I suddenly recall how awkward this always was in rehearsals, having to make small talk as I tried very hard to ignore Clem’s dangling penis.

‘Bit nervous, yeah,’ I whisper.

He shrugs. ‘You’ve only got, like, three lines. You’ll nail it.’

Three lines. Why is everyone so obsessed with this three-lines thing? Then it hits me: I have no idea what these three lines are. It’s been fifteen years since I looked at this script. I’m about to walk out on stage with no clue what to say when I get there.

I’ve just decided to make a run for it when I feel a light tap on my shoulder.

‘Hey, are you Ben? This is yours, right?’

Daphne smiles brightly as she holds out a plastic fake revolver.

 

 

Chapter Eight


I was expecting to see her, but still.

For a second, I am caught so completely off guard that I can’t even move. Daphne has to lift my hand up and press the gun into it.

‘They told me: “Ben’s the one who’s not naked”,’ she whispers. ‘So I’m guessing that’s you?’

I nod, dumbly. I can’t believe it’s really her. My heart feels like it’s trying to punch its way out of my chest.

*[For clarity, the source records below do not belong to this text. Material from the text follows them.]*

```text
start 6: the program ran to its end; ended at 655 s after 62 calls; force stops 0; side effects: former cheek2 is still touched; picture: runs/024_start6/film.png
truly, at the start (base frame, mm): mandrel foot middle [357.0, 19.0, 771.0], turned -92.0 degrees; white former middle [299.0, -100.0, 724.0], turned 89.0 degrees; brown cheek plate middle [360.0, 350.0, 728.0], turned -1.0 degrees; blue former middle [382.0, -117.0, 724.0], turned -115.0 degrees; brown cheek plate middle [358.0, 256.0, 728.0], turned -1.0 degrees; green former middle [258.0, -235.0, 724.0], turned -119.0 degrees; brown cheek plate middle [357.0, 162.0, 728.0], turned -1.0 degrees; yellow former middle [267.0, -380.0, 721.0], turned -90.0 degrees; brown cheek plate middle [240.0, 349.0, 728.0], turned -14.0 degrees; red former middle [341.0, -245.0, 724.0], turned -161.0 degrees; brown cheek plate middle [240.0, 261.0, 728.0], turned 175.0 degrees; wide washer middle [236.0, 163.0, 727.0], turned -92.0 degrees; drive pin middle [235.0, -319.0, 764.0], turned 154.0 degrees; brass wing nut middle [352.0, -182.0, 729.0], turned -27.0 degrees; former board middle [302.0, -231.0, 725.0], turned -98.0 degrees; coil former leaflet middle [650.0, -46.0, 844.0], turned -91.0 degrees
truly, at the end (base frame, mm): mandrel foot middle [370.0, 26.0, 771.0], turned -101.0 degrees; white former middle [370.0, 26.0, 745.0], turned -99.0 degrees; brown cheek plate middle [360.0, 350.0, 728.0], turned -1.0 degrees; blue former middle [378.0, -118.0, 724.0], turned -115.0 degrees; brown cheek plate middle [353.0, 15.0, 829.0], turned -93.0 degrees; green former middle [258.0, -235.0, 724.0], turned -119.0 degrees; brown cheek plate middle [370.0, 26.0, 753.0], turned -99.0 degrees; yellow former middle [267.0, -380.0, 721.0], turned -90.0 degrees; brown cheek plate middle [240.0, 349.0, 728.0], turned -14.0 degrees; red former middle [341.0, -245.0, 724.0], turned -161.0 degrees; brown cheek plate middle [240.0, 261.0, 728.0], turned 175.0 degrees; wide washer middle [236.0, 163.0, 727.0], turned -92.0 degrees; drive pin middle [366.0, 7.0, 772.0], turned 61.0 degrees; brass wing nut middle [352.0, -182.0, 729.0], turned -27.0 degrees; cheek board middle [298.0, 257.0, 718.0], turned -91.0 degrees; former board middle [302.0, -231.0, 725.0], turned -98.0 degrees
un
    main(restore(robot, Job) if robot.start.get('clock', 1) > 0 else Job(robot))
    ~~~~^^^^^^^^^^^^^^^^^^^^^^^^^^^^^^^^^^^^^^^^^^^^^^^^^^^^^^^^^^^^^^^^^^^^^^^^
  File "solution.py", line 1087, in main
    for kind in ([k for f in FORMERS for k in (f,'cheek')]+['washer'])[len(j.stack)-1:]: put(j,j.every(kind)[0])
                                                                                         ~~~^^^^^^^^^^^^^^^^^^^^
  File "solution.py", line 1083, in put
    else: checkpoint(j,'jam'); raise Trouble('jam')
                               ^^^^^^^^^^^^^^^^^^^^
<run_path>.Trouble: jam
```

Even in the almost pitch darkness I can tell her smile is on full beam. Her curly hair is pulled back into a ponytail that drapes halfway down her shoulder and she’s dressed in the regulation backstage outfit of tight black top and black leggings; a combination that makes her look a bit like a ballerina or a strangely sexy cat burglar.

I’m vaguely aware that I am just staring openly at her, which is probably coming across as more than a little creepy. But I can’t help it.

When this moment first happened, fifteen years ago, I’d be lying if I said it was a fireworks-in-the-sky, love-at-first-sight revelation. As she handed me the gun, I’m pretty sure all I thought was: ‘Huh, the new props girl is quite hot.’

But now – somehow – I’m standing here looking at the girl who’ll become the woman who’ll become my wife. I’ve spent the past fifteen years with her. I know her inside and out. Or at least I think I do. Either way, I have no idea how to treat her like a total stranger.

This weird, silent trance is shattered by the sensation of Clem’s penis bopping me gently on the thigh as he leans across to introduce himself.

‘I’m Clem,’ he whispers, offering his hand. ‘I’m the one who is naked.’

Daphne nods and shakes it. ‘OK: naked, not naked,’ she says, pointing at him, then me. ‘I think I’ve got it. And I’m Daphne, by the way.’

Clearly, both of them are now finding my slack-jawed gawping slightly awkward, because Daphne dials her smile down and looks away, and Clem starts massaging my shoulders.

‘Ben’s a bit nervous,’ he mouths at her. ‘Even though he’s only got three lines.’